Would you be okay with creating special implementations for these, or do you think this would get too messy? If you're okay with a specialized approach, would this be a good "first issue" to implement for new contributors?
eriknw
commented
3 years ago fwiw, I can't think of a meaningful example when restricted to the current spec where a Monoid can't be used instead of a BinaryOp. So, I think it's fine that you don't fully support reduce with BinaryOp, and perfectly understandable if you don't want to add special code to support a couple edge cases (in this case, FIRST and SECOND).
A better, longer term approach may be to address some of the deficiencies of using BinaryOps (which there are several). In particular, it would be great to have generic machinery in place that can perform a reduction with FIRST or SECOND in parallel. I believe this is doable, but we'd need to determine an API.
For another example, suppose one created a user-define type that is a struct. With generic, parallel machinery in place, I would expect one could perform a reduction to e.g. add all the elements of one of the fields in the struct.
DrTimothyAldenDavis
commented
3 years ago I think the API would be different. There's a similar issue that arises in the CC problem, where an assignment C(I) max= A is done, using the max as the accumulator operator. But in this case, if the index vector has duplicates, they want to apply the accum operator to reduce down to a final result. This is not something the C API for GraphBLAS defines. Using FIRST and SECOND for the accum operator is not unlike the kind of reduction you want to do, if C is a vector and A a matrix. These two cases are different, but they are related in changing what it means to do a reduction.
eriknw
commented
3 years ago That's an interesting case with "assign" with duplicate indices. I see you discuss this (or something very similar) in section 9.9. If I understand correctly, I think what you want here is an explicit "scatter" operation (to a list of indices) that accepts a binaryop/monoid to perform the reduction when values are scattered to the same index. This reduction could happen before the accumulation into the output, so, per normal GraphBLAS operations, accum could be a different binop. Fwiw, I would love to have a functional scatter as well where a function is used to determine which index a value is scattered to.
For interested readers (e.g., my future self): "build" is another place where reduction is kind of special. Could one expect to get better performance if a Monoid were accepted instead of a BinaryOp? SuiteSparse does accept FIRST and SECOND here and is well-defined where the spec is undefined if the binop is not associative or commutative.
DrTimothyAldenDavis
commented
3 years ago That's right ... "build" is special.
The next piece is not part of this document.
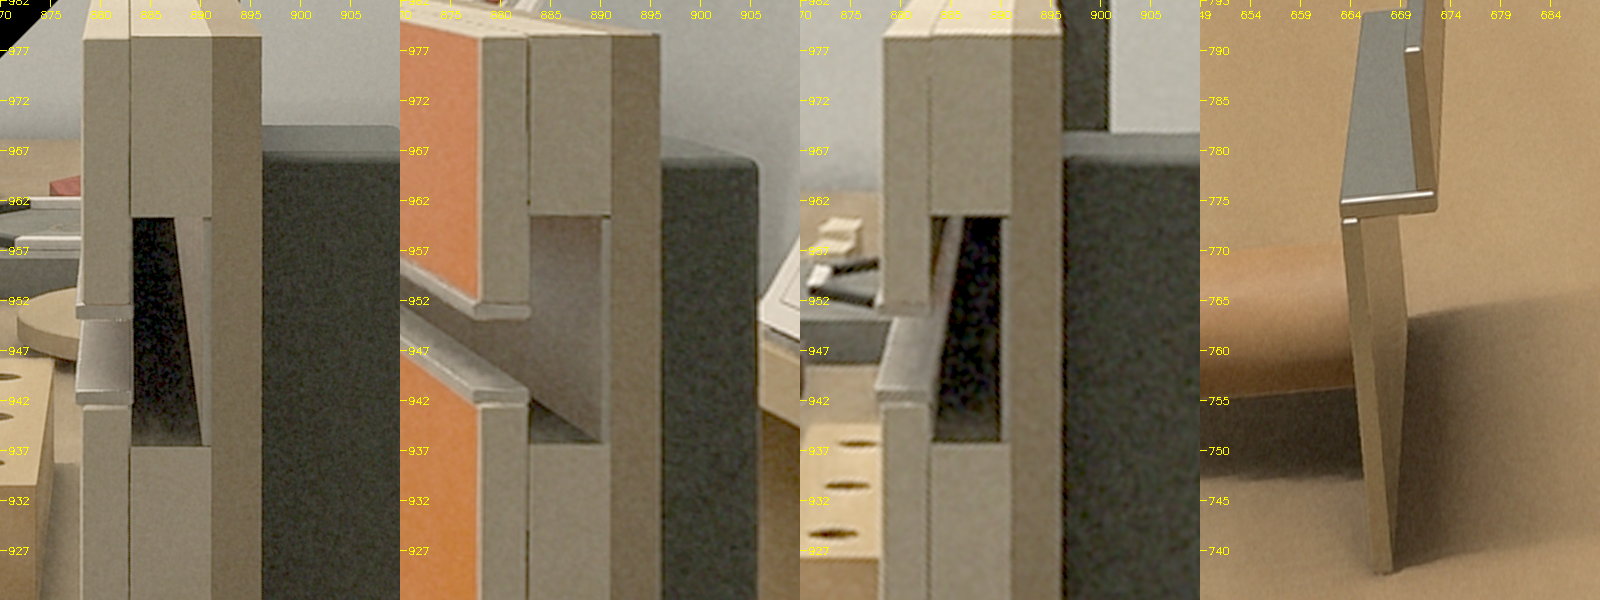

I have to accept FIRST and SECOND here, because I also use "build" to sum up my "pending tuples". If there are two assignments, in two calls to GrB_assign, the first gets overwritten by the second. So if the two calls to GrB_assign both leave pending tuples around, I have an "implied SECOND" operator to assemble the duplicates.
here the FIRST and SECOND are defined by which call to GrB_assign came first, so it's very well defined.
If an accum operator is used in the two calls to GrB_assign, then this becomes my "dup" operator for "build", and it cannot be assumed to be associateve / commutative.
On Fri, Feb 26, 2021 at 5:41 PM Erik Welch notifications@github.com wrote:
That's an interesting case with "assign" with duplicate indices. I see you discuss this (or something very similar) in section 9.9. If I understand correctly, I think what you want here is an explicit "scatter" operation (to a list of indices) that accepts a binaryop/monoid to perform the reduction when values are scattered to the same index. This reduction could happen before the accumulation into the output, so, per normal GraphBLAS operations, accum could be a different binop. Fwiw, I would love to have a functional scatter as well where a function is used to determine which index a value is scattered to.
For interested readers (e.g., my future self): "build" is another place where reduction is kind of special. Could one expect to get better performance if a Monoid were accepted instead of a BinaryOp? SuiteSparse does accept FIRST and SECOND here and is well-defined where the spec is undefined if the binop is not associative or commutative.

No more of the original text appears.